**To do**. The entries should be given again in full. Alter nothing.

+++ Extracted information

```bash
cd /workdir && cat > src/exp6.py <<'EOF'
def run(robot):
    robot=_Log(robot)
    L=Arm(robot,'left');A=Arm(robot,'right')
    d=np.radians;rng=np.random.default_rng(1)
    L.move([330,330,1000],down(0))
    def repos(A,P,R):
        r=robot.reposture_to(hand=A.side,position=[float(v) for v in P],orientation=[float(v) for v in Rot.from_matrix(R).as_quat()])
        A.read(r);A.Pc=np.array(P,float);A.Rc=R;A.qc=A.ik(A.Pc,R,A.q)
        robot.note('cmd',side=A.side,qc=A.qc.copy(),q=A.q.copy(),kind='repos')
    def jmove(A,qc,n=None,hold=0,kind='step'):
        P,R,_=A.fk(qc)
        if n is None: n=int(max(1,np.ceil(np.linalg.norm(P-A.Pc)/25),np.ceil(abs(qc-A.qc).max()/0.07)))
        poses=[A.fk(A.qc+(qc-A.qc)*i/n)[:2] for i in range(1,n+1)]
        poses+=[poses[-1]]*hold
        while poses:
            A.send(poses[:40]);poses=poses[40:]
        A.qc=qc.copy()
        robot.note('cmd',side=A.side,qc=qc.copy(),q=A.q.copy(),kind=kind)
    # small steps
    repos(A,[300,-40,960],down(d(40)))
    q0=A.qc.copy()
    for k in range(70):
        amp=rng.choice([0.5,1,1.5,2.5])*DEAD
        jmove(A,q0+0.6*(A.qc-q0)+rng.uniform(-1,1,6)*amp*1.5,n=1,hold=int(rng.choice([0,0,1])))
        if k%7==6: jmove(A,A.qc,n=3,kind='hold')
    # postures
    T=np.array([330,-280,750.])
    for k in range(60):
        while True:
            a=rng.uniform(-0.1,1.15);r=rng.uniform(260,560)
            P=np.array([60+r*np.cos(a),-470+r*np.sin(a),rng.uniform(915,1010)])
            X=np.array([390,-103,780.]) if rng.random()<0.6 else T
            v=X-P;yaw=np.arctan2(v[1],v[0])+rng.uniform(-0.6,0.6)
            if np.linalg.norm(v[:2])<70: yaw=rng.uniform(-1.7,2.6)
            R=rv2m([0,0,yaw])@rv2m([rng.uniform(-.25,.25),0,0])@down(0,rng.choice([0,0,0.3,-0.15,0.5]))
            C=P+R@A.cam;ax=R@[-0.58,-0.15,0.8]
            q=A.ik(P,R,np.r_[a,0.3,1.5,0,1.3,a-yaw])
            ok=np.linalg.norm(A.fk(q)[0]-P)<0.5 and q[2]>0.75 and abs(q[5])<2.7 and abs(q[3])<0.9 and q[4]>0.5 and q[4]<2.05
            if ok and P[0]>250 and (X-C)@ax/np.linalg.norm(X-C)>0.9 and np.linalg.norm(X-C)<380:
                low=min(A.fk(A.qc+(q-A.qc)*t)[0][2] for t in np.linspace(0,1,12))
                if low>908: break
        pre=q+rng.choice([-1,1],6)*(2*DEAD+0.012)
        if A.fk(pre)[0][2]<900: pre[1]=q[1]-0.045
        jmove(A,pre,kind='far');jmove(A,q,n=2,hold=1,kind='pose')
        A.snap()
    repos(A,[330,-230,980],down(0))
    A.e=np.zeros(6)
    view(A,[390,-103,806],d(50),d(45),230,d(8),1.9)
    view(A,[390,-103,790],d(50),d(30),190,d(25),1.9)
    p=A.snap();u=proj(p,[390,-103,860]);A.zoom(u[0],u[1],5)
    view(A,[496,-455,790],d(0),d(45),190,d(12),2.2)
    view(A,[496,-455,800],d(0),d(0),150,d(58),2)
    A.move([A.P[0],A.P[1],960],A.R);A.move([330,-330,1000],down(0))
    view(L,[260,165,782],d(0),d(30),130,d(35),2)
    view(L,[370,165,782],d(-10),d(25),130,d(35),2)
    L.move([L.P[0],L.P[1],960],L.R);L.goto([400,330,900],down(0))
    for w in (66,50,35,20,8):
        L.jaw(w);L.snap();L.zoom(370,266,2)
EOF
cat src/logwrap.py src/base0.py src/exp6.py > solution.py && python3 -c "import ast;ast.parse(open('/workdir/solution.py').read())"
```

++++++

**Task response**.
```bash
cd /workdir && cat > src/exp6.py <<'EOF'
def run(robot):
    robot=_Log(robot)
    L=Arm(robot,'left');A=Arm(robot,'right')
    d=np.radians;rng=np.random.default_rng(1)
    L.move([330,330,1000],down(0))
    def repos(A,P,R):
        r=robot.reposture_to(hand=A.side,position=[float(v) for v in P],orientation=[float(v) for v in Rot.from_matrix(R).as_quat()])
        A.read(r);A.Pc=np.array(P,float);A.Rc=R;A.qc=A.ik(A.Pc,R,A.q)
        robot.note('cmd',side=A.side,qc=A.qc.copy(),q=A.q.copy(),kind='repos')
    def jmove(A,qc,n=None,hold=0,kind='step'):
        P,R,_=A.fk(qc)
        if n is None: n=int(max(1,np.ceil(np.linalg.norm(P-A.Pc)/25),np.ceil(abs(qc-A.qc).max()/0.07)))
        poses=[A.fk(A.qc+(qc-A.qc)*i/n)[:2] for i in range(1,n+1)]
        poses+=[poses[-1]]*hold
        while poses:
            A.send(poses[:40]);poses=poses[40:]
        A.qc=qc.copy()
        robot.note('cmd',side=A.side,qc=qc.copy(),q=A.q.copy(),kind=kind)
    # small steps
    repos(A,[300,-40,960],down(d(40)))
    q0=A.qc.copy()
    for k in range(70):
        amp=rng.choice([0.5,1,1.5,2.5])*DEAD
        jmove(A,q0+0.6*(A.qc-q0)+rng.uniform(-1,1,6)*amp*1.5,n=1,hold=int(rng.choice([0,0,1])))
        if k%7==6: jmove(A,A.qc,n=3,kind='hold')
    # postures
    T=np.array([330,-280,750.])
    for k in range(60):
        while True:
            a=rng.uniform(-0.1,1.15);r=rng.uniform(260,560)
            P=np.array([60+r*np.cos(a),-470+r*np.sin(a),rng.uniform(915,1010)])
            X=np.array([390,-103,780.]) if rng.random()<0.6 else T
            v=X-P;yaw=np.arctan2(v[1],v[0])+rng.uniform(-0.6,0.6)
            if np.linalg.norm(v[:2])<70: yaw=rng.uniform(-1.7,2.6)
            R=rv2m([0,0,yaw])@rv2m([rng.uniform(-.25,.25),0,0])@down(0,rng.choice([0,0,0.3,-0.15,0.5]))
            C=P+R@A.cam;ax=R@[-0.58,-0.15,0.8]
            q=A.ik(P,R,np.r_[a,0.3,1.5,0,1.3,a-yaw])
            ok=np.linalg.norm(A.fk(q)[0]-P)<0.5 and q[2]>0.75 and abs(q[5])<2.7 and abs(q[3])<0.9 and q[4]>0.5 and q[4]<2.05
            if ok and P[0]>250 and (X-C)@ax/np.linalg.norm(X-C)>0.9 and np.linalg.norm(X-C)<380:
                low=min(A.fk(A.qc+(q-A.qc)*t)[0][2] for t in np.linspace(0,1,12))
                if low>908: break
        pre=q+rng.choice([-1,1],6)*(2*DEAD+0.012)
        if A.fk(pre)[0][2]<900: pre[1]=q[1]-0.045
        jmove(A,pre,kind='far');jmove(A,q,n=2,hold=1,kind='pose')
        A.snap()
    repos(A,[330,-230,980],down(0))
    A.e=np.zeros(6)
    view(A,[390,-103,806],d(50),d(45),230,d(8),1.9)
    view(A,[390,-103,790],d(50),d(30),190,d(25),1.9)
    p=A.snap();u=proj(p,[390,-103,860]);A.zoom(u[0],u[1],5)
    view(A,[496,-455,790],d(0),d(45),190,d(12),2.2)
    view(A,[496,-455,800],d(0),d(0),150,d(58),2)
    A.move([A.P[0],A.P[1],960],A.R);A.move([330,-330,1000],down(0))
    view(L,[260,165,782],d(0),d(30),130,d(35),2)
    view(L,[370,165,782],d(-10),d(25),130,d(35),2)
    L.move([L.P[0],L.P[1],960],L.R);L.goto([400,330,900],down(0))
    for w in (66,50,35,20,8):
        L.jaw(w);L.snap();L.zoom(370,266,2)
EOF
cat src/logwrap.py src/base0.py src/exp6.py > solution.py && python3 -c "import ast;ast.parse(open('/workdir/solution.py').read())"
```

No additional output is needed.